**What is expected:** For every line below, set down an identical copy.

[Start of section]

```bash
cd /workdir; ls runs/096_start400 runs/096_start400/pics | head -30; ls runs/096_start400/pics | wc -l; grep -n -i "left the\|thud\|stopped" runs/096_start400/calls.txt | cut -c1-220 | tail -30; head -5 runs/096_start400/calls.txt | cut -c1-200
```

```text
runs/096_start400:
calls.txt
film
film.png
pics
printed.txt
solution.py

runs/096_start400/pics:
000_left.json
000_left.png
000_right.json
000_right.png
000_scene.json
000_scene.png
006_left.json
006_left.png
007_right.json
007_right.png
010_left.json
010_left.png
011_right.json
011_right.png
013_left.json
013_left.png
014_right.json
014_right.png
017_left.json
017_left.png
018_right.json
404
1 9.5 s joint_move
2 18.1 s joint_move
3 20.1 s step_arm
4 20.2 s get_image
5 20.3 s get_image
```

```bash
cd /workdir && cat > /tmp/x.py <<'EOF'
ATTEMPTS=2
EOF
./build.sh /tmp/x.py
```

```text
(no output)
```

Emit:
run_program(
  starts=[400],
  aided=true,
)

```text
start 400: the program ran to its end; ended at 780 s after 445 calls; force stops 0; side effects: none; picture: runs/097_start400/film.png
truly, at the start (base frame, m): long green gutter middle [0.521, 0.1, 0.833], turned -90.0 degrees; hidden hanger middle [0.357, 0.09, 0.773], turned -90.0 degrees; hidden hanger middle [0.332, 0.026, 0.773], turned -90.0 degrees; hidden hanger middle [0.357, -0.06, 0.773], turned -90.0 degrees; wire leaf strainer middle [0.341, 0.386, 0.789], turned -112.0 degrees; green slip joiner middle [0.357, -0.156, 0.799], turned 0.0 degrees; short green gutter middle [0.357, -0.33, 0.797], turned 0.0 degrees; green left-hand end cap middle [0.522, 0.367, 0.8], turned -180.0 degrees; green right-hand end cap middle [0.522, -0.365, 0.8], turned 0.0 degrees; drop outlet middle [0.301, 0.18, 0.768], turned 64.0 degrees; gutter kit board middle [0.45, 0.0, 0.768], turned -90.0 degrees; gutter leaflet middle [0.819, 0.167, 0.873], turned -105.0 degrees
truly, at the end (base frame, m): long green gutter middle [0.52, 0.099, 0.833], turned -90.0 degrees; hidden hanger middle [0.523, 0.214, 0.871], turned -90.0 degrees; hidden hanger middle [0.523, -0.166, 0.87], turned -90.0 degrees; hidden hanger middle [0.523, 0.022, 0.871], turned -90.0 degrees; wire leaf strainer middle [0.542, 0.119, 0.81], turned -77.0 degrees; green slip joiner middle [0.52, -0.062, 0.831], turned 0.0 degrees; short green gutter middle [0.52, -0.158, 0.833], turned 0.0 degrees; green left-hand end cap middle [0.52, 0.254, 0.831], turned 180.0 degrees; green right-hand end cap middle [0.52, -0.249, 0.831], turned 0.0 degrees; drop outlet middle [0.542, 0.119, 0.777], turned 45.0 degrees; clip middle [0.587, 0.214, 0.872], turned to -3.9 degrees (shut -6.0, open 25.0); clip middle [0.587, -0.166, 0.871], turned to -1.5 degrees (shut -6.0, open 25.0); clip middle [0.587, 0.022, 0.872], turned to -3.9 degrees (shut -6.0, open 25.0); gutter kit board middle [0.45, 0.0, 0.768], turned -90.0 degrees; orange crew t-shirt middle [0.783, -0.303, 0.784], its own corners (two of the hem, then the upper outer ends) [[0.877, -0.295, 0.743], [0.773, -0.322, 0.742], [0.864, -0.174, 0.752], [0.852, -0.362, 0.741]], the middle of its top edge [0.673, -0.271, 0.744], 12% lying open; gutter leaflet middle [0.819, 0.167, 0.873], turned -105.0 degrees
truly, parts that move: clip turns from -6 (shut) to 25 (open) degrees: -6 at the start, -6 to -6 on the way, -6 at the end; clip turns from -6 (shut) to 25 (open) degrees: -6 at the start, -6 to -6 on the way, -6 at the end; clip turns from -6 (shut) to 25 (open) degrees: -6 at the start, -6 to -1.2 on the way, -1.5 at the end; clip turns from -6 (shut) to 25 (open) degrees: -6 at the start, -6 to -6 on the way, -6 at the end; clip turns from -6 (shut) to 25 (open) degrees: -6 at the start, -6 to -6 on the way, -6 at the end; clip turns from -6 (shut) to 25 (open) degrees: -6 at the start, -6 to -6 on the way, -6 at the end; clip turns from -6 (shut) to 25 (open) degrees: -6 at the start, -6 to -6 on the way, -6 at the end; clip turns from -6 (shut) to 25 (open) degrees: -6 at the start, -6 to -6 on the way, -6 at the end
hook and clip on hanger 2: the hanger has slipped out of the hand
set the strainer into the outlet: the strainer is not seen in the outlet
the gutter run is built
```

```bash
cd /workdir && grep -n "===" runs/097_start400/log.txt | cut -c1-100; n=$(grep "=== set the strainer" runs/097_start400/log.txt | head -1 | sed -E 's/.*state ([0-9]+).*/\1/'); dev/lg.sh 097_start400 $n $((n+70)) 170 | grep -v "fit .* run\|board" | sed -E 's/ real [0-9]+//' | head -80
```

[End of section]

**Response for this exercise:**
```bash
cd /workdir; ls runs/096_start400 runs/096_start400/pics | head -30; ls runs/096_start400/pics | wc -l; grep -n -i "left the\|thud\|stopped" runs/096_start400/calls.txt | cut -c1-220 | tail -30; head -5 runs/096_start400/calls.txt | cut -c1-200
```

```text
runs/096_start400:
calls.txt
film
film.png
pics
printed.txt
solution.py

runs/096_start400/pics:
000_left.json
000_left.png
000_right.json
000_right.png
000_scene.json
000_scene.png
006_left.json
006_left.png
007_right.json
007_right.png
010_left.json
010_left.png
011_right.json
011_right.png
013_left.json
013_left.png
014_right.json
014_right.png
017_left.json
017_left.png
018_right.json
404
1 9.5 s joint_move
2 18.1 s joint_move
3 20.1 s step_arm
4 20.2 s get_image
5 20.3 s get_image
```

```bash
cd /workdir && cat > /tmp/x.py <<'EOF'
ATTEMPTS=2
EOF
./build.sh /tmp/x.py
```

```text
(no output)
```

Emit:
run_program(
  starts=[400],
  aided=true,
)

```text
start 400: the program ran to its end; ended at 780 s after 445 calls; force stops 0; side effects: none; picture: runs/097_start400/film.png
truly, at the start (base frame, m): long green gutter middle [0.521, 0.1, 0.833], turned -90.0 degrees; hidden hanger middle [0.357, 0.09, 0.773], turned -90.0 degrees; hidden hanger middle [0.332, 0.026, 0.773], turned -90.0 degrees; hidden hanger middle [0.357, -0.06, 0.773], turned -90.0 degrees; wire leaf strainer middle [0.341, 0.386, 0.789], turned -112.0 degrees; green slip joiner middle [0.357, -0.156, 0.799], turned 0.0 degrees; short green gutter middle [0.357, -0.33, 0.797], turned 0.0 degrees; green left-hand end cap middle [0.522, 0.367, 0.8], turned -180.0 degrees; green right-hand end cap middle [0.522, -0.365, 0.8], turned 0.0 degrees; drop outlet middle [0.301, 0.18, 0.768], turned 64.0 degrees; gutter kit board middle [0.45, 0.0, 0.768], turned -90.0 degrees; gutter leaflet middle [0.819, 0.167, 0.873], turned -105.0 degrees
truly, at the end (base frame, m): long green gutter middle [0.52, 0.099, 0.833], turned -90.0 degrees; hidden hanger middle [0.523, 0.214, 0.871], turned -90.0 degrees; hidden hanger middle [0.523, -0.166, 0.87], turned -90.0 degrees; hidden hanger middle [0.523, 0.022, 0.871], turned -90.0 degrees; wire leaf strainer middle [0.542, 0.119, 0.81], turned -77.0 degrees; green slip joiner middle [0.52, -0.062, 0.831], turned 0.0 degrees; short green gutter middle [0.52, -0.158, 0.833], turned 0.0 degrees; green left-hand end cap middle [0.52, 0.254, 0.831], turned 180.0 degrees; green right-hand end cap middle [0.52, -0.249, 0.831], turned 0.0 degrees; drop outlet middle [0.542, 0.119, 0.777], turned 45.0 degrees; clip middle [0.587, 0.214, 0.872], turned to -3.9 degrees (shut -6.0, open 25.0); clip middle [0.587, -0.166, 0.871], turned to -1.5 degrees (shut -6.0, open 25.0); clip middle [0.587, 0.022, 0.872], turned to -3.9 degrees (shut -6.0, open 25.0); gutter kit board middle [0.45, 0.0, 0.768], turned -90.0 degrees; orange crew t-shirt middle [0.783, -0.303, 0.784], its own corners (two of the hem, then the upper outer ends) [[0.877, -0.295, 0.743], [0.773, -0.322, 0.742], [0.864, -0.174, 0.752], [0.852, -0.362, 0.741]], the middle of its top edge [0.673, -0.271, 0.744], 12% lying open; gutter leaflet middle [0.819, 0.167, 0.873], turned -105.0 degrees
truly, parts that move: clip turns from -6 (shut) to 25 (open) degrees: -6 at the start, -6 to -6 on the way, -6 at the end; clip turns from -6 (shut) to 25 (open) degrees: -6 at the start, -6 to -6 on the way, -6 at the end; clip turns from -6 (shut) to 25 (open) degrees: -6 at the start, -6 to -1.2 on the way, -1.5 at the end; clip turns from -6 (shut) to 25 (open) degrees: -6 at the start, -6 to -6 on the way, -6 at the end; clip turns from -6 (shut) to 25 (open) degrees: -6 at the start, -6 to -6 on the way, -6 at the end; clip turns from -6 (shut) to 25 (open) degrees: -6 at the start, -6 to -6 on the way, -6 at the end; clip turns from -6 (shut) to 25 (open) degrees: -6 at the start, -6 to -6 on the way, -6 at the end; clip turns from -6 (shut) to 25 (open) degrees: -6 at the start, -6 to -6 on the way, -6 at the end
hook and clip on hanger 2: the hanger has slipped out of the hand
set the strainer into the outlet: the strainer is not seen in the outlet
the gutter run is built
```

```bash
cd /workdir && grep -n "===" runs/097_start400/log.txt | cut -c1-100; n=$(grep "=== set the strainer" runs/097_start400/log.txt | head -1 | sed -E 's/.*state ([0-9]+).*/\1/'); dev/lg.sh 097_start400 $n $((n+70)) 170 | grep -v "fit .* run\|board" | sed -E 's/ real [0-9]+//' | head -80
```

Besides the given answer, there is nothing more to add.